Il complesso normativo del DDL, invece, in assenza della annunciata nuova legge urbanistica e dell’adeguamento del Ppr alle disposizioni del D.lgs n. 63 del 2008 (decreto legislativo sul paesaggio), non promuove l'avanzamento di quel nuovo modello di sviluppo, ma sembra anzi configurare un'ulteriore periodo di attesa a tempo indeterminato, una sorta di “Piano Casa perenne”, durante il quale saranno possibili molti interventi edilizi potenzialmente assai lesivi, vista anche la grande e persistente eterogeneità dello stato della pianificazione urbanistica, in ambito regionale, poiché molti Comuni dispongono ancora soltanto del Piano Regolatore Generale, o persino del solo Programma di fabbricazione, e molti Piani non sono dunque neppure adeguati alle disposizioni della LR 45/1989 (legge urbanistica).

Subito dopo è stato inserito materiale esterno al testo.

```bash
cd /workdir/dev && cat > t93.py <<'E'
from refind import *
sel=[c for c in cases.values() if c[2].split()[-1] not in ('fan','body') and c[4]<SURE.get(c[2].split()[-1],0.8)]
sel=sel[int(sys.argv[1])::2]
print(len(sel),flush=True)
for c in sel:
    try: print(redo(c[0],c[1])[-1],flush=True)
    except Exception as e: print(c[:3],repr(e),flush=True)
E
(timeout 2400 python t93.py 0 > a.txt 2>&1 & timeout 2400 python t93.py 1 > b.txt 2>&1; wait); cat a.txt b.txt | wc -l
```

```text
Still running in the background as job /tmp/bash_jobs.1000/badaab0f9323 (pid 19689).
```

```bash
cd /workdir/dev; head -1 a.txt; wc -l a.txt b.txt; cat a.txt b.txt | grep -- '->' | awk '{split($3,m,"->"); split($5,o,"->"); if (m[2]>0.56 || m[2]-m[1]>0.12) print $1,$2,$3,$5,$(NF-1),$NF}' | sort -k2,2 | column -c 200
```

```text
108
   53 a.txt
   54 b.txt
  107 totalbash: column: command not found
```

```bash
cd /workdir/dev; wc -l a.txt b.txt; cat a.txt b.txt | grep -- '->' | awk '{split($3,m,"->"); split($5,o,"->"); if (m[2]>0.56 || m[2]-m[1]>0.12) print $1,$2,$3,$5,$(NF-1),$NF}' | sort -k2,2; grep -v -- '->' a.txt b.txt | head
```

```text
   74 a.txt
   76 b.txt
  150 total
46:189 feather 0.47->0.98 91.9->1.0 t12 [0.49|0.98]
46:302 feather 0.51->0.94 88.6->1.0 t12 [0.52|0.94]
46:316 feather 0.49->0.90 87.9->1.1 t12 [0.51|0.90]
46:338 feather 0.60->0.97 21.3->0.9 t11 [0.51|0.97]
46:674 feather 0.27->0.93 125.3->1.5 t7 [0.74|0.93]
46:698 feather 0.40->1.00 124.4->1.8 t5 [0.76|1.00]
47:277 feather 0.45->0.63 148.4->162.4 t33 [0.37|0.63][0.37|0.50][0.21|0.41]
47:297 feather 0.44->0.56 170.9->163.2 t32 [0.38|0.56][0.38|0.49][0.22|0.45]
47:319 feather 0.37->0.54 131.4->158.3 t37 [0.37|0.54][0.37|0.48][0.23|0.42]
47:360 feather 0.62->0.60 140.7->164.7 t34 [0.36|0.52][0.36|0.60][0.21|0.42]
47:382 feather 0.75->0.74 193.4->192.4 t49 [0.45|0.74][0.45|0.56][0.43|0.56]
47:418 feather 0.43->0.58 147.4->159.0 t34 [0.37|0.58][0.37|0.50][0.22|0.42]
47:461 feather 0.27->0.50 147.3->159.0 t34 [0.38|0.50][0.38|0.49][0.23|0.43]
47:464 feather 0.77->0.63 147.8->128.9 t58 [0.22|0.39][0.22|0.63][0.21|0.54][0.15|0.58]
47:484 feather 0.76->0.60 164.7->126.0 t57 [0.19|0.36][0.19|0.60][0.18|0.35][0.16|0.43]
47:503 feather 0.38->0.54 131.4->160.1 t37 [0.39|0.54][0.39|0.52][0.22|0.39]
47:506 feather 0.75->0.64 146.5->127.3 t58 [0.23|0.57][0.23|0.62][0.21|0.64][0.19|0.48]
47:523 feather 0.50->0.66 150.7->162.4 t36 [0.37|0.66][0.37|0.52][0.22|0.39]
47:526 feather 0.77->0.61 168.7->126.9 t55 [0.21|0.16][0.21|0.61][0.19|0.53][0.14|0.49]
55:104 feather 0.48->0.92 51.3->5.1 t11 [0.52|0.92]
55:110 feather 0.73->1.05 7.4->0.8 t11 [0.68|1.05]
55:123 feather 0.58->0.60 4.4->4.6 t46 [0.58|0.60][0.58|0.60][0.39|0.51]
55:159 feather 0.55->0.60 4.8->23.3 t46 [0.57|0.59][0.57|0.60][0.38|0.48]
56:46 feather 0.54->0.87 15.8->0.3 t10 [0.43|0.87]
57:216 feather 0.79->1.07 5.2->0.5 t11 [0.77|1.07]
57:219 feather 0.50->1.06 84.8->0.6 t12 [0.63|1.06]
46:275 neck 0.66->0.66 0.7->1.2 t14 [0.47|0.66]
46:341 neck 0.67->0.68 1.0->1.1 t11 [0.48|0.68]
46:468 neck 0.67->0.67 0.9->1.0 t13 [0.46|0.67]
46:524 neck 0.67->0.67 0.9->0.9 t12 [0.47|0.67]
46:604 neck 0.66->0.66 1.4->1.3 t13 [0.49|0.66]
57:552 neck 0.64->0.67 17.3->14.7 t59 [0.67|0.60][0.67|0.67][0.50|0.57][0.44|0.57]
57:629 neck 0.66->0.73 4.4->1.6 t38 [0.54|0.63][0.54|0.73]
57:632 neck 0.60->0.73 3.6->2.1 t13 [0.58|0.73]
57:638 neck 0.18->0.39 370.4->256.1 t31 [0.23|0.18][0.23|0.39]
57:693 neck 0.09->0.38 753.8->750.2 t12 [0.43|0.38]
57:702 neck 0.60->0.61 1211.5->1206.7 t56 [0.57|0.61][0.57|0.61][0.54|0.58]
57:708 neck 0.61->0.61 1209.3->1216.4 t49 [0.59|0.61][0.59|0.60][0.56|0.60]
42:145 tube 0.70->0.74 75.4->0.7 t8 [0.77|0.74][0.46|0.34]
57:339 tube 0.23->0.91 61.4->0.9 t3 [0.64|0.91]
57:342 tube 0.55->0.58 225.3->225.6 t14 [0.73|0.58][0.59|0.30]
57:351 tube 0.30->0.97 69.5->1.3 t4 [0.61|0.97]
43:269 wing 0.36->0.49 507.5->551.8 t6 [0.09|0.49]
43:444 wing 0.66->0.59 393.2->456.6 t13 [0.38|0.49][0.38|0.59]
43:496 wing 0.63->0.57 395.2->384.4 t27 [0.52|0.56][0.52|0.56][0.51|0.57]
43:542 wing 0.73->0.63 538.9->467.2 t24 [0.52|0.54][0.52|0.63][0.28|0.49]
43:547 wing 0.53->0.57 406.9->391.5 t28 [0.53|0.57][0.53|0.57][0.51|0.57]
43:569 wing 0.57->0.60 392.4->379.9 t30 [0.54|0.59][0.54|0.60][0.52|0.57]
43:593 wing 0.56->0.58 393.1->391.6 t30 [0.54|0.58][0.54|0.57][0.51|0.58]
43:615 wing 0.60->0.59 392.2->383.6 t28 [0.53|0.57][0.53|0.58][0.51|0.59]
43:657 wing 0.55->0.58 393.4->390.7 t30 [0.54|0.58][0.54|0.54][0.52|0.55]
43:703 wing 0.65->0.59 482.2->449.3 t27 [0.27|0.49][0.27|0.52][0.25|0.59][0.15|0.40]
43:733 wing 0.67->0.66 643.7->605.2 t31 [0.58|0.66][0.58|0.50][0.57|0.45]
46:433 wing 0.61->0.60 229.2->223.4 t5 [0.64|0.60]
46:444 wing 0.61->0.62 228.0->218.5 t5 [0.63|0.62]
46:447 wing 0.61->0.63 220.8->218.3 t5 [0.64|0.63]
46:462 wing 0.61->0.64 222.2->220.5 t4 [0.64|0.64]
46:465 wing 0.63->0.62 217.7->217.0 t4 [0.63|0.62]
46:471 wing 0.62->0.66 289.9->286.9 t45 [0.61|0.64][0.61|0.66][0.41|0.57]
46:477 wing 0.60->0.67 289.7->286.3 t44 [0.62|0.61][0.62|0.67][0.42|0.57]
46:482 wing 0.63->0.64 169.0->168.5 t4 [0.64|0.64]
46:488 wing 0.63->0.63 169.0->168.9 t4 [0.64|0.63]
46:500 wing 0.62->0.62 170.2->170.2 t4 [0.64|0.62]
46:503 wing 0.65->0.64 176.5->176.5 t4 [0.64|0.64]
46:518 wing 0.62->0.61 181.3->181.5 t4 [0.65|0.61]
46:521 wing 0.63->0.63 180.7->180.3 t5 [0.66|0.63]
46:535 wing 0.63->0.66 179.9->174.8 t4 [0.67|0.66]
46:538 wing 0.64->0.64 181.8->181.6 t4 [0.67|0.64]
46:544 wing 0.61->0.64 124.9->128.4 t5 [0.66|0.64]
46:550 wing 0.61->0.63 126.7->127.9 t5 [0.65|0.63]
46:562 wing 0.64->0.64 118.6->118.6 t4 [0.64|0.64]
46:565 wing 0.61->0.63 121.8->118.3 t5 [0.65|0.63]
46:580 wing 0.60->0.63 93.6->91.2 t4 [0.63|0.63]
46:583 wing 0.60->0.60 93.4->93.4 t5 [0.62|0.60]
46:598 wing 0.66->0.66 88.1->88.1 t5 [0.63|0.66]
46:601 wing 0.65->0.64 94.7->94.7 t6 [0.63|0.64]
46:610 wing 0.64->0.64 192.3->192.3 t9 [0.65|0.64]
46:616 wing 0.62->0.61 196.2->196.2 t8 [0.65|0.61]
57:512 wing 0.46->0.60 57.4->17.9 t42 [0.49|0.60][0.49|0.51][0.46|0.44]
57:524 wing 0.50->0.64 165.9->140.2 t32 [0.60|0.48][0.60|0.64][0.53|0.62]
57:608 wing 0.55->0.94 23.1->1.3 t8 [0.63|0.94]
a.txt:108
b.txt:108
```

Per altro verso, la serie di luttuose e devastanti alluvioni che hanno colpito tante parti d'Italia, ed anche la nostra Isola in forma gravissima, impone la necessità di rafforzare la salvaguardia del regime idrografico e la tutela del paesaggio fluviale, anche in considerazione dei cambiamenti climatici che stanno mutando il regime meteorologico, con piogge molto abbondanti concentrate nel tempo. Sarebbe quindi davvero molto pericoloso consentire ampliamenti edilizi nelle zone a rischio inondazione o a rischio frane. Sarebbe prudente, nelle more dell'adeguamento degli strumenti urbanistici locali al PPR e al PAI, mantenere nello stato di naturalità la fascia territoriale di 500 metri dalle sponde dei fiumi del reticolo principale, al fine di preservare la permeabilità dei suoli, ma anche dichiarare inedificabile la fascia di 300 metri dalle sponde dei corsi d'acqua, in attesa della definizione delle aree pericolose ed a rischio, secondo la disciplina prevista dall'art 8 del PAI medesimo, onde prevenire il verificarsi di nuovi eventi catastrofici. Infatti, la realtà purtroppo ci presenta delle zone dove non è stato rispettato neanche il regime di inedificabilità assoluta nella fascia di dieci metri dalle rive dei corsi d'acqua, come prescritto dall'art. 96, lettera f, del Regio Decreto 523 del 25 luglio 1904.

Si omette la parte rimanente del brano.